NEW YORK ( TheStreet) -- The Current Yield column in last Saturday's Barron's recapped the action in the bond market from two weeks ago and the impact it had on one bond ETF and a couple of closed-end municipal bond funds. This was instructive as a reminder of what can happen to bond funds when rates go up and worth exploring further.
Barron's reported that during the week of March 12, the yield on the 10-year U.S. Treasury went from 2.03% up to 2.29%. As most investors know, interest rates at various points along the yield curve are at or near all-time lows; certainly well below normal as the Federal Reserve maintains a 0% interest policy in an attempt to spur natural economic demand.
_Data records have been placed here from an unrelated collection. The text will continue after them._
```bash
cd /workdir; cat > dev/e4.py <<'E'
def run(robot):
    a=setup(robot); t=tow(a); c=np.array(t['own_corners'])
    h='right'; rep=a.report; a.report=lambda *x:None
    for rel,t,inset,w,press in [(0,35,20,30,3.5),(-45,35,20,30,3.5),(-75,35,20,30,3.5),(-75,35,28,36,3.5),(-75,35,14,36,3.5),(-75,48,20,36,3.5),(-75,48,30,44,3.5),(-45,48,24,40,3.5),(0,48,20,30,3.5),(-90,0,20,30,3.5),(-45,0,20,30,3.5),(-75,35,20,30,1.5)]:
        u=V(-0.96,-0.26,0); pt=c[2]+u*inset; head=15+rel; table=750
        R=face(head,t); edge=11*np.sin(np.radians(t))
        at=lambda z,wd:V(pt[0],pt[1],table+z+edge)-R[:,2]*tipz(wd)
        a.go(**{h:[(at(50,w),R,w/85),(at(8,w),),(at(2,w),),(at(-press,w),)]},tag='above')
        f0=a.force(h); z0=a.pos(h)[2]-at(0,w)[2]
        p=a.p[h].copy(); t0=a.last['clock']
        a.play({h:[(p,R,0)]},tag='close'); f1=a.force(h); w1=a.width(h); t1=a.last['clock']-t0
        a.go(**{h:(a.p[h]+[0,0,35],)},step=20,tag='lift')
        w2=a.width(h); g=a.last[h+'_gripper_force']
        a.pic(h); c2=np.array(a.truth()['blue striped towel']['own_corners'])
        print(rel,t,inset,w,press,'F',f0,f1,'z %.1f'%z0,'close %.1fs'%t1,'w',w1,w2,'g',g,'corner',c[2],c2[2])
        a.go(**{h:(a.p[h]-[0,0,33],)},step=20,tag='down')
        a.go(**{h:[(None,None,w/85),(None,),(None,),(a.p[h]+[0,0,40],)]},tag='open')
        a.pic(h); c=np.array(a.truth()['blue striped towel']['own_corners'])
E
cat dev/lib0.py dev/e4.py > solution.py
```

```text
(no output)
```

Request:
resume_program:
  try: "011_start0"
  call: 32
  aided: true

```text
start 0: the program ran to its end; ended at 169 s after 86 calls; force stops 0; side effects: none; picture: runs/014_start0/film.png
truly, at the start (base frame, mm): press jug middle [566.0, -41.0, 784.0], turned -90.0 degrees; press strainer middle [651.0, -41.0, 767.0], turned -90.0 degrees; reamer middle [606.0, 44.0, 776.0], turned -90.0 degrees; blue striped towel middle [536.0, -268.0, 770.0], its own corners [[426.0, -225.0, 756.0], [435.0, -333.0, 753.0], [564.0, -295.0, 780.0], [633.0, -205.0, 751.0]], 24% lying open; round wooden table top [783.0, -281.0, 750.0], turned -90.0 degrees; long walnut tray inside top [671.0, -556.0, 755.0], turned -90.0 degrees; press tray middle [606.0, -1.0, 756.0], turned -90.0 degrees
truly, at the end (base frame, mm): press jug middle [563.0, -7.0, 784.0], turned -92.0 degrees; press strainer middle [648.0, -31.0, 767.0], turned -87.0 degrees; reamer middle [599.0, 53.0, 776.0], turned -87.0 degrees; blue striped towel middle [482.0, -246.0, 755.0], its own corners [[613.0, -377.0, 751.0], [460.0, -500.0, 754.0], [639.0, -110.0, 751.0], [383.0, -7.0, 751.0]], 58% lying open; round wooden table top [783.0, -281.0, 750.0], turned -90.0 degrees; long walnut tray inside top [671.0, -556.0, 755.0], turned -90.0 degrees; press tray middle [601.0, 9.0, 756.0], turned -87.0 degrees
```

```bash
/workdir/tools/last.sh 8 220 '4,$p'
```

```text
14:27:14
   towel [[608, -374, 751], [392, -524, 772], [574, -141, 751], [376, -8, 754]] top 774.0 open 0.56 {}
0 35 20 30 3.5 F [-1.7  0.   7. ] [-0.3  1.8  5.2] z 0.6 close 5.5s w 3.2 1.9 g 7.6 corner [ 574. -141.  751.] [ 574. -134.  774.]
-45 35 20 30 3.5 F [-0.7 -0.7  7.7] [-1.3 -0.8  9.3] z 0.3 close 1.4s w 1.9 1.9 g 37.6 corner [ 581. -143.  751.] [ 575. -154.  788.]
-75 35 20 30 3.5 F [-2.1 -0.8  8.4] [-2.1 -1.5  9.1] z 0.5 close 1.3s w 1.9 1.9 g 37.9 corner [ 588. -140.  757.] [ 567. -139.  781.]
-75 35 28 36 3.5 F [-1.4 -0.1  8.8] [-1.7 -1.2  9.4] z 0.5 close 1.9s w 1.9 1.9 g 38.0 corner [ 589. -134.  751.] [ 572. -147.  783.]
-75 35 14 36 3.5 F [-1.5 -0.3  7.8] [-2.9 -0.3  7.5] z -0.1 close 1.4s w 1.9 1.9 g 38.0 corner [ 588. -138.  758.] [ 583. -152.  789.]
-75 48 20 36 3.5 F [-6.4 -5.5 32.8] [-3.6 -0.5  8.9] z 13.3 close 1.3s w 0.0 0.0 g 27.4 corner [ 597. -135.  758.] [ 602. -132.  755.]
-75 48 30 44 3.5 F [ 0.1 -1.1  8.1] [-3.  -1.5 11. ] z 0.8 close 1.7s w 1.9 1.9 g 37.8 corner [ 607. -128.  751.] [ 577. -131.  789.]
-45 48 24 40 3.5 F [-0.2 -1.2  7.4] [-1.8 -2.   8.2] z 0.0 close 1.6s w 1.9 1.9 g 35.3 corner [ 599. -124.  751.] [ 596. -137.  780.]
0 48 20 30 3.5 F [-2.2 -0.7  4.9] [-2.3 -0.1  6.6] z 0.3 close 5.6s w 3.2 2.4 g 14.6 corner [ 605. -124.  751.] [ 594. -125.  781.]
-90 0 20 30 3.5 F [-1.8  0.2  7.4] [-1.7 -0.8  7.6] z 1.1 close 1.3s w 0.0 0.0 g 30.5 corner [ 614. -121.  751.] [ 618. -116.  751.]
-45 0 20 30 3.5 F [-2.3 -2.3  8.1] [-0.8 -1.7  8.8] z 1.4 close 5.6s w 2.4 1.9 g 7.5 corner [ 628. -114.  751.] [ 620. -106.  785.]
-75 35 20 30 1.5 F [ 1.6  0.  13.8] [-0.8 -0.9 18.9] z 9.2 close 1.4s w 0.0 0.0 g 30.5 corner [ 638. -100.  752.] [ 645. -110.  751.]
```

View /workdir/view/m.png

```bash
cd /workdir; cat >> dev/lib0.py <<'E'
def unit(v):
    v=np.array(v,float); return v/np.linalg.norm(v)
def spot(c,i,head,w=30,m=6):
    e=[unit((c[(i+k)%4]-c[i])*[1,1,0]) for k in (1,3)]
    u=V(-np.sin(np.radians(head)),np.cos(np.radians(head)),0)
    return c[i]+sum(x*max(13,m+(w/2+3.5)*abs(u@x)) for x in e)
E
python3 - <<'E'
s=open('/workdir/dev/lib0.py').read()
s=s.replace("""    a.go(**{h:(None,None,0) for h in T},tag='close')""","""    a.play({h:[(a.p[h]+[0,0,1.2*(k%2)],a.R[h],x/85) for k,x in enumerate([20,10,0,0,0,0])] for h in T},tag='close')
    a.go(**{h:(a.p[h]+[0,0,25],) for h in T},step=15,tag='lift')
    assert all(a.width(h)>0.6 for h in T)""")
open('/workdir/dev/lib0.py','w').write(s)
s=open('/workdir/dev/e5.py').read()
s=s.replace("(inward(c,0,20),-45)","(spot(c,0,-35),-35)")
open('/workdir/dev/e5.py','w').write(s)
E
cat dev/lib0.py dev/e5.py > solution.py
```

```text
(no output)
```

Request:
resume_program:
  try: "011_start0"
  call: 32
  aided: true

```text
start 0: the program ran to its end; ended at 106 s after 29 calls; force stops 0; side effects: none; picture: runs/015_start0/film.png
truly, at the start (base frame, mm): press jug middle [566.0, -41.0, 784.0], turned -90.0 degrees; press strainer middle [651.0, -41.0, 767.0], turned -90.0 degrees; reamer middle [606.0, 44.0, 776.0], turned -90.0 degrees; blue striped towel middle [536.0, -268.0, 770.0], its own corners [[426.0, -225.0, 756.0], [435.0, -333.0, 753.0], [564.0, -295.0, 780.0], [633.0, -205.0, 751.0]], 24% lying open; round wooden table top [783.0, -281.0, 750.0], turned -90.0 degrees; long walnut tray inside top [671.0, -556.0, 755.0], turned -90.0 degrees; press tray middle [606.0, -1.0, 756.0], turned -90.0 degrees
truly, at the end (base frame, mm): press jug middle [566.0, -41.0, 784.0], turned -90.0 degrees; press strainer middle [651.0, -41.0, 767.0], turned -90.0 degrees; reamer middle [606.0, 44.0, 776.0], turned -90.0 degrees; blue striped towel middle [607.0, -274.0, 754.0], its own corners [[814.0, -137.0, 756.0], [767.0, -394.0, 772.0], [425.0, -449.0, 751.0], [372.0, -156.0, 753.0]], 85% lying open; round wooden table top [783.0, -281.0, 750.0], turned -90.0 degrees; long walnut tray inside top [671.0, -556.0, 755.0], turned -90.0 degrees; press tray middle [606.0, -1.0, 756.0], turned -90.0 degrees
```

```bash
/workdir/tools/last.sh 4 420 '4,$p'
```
If rates are low, then prices of bonds and bond funds must be high. Prices can remain high for years but for now they are high and the price movements from two weeks ago for bond funds with longer maturity targets give an indication of what to expect when rates do finally begin to normalize.The iShares Barclays 20+ Year Treasury Bond ETF (TLT) dropped 5.05% the week of March 12. The Nuveen Municipal Value Fund (NUV) dropped 5.57% that same week and the PIMCO 25+ Year Zero Coupon US Treasury Index ETF (ZROZ) fell by 8.9%. A general rule of thumb for individual bonds is that the price of a 10-year bond will drop 8% for every 100 basis point increase in interest rates. This doesn't have to matter for an investor because they will get the par value of the bond back at maturity. Obviously bond funds have no par value to return to. TLT shows a trailing yield of 3.48% which means that the 5.05% price drop from two weeks again equates to approximately 1.5 years of interest (technically a bond fund pays dividends). Of course, interest rates could go down from here which would make up some or the entire price drop in the fund. Unless the U.S. has the same fate as Japan awaiting it, lower 10-year rates are very unlikely and it makes sense to expect that the various liquidity program implemented by the Fed will result in higher interest rates making the price declines from two weeks ago a drop in the bucket.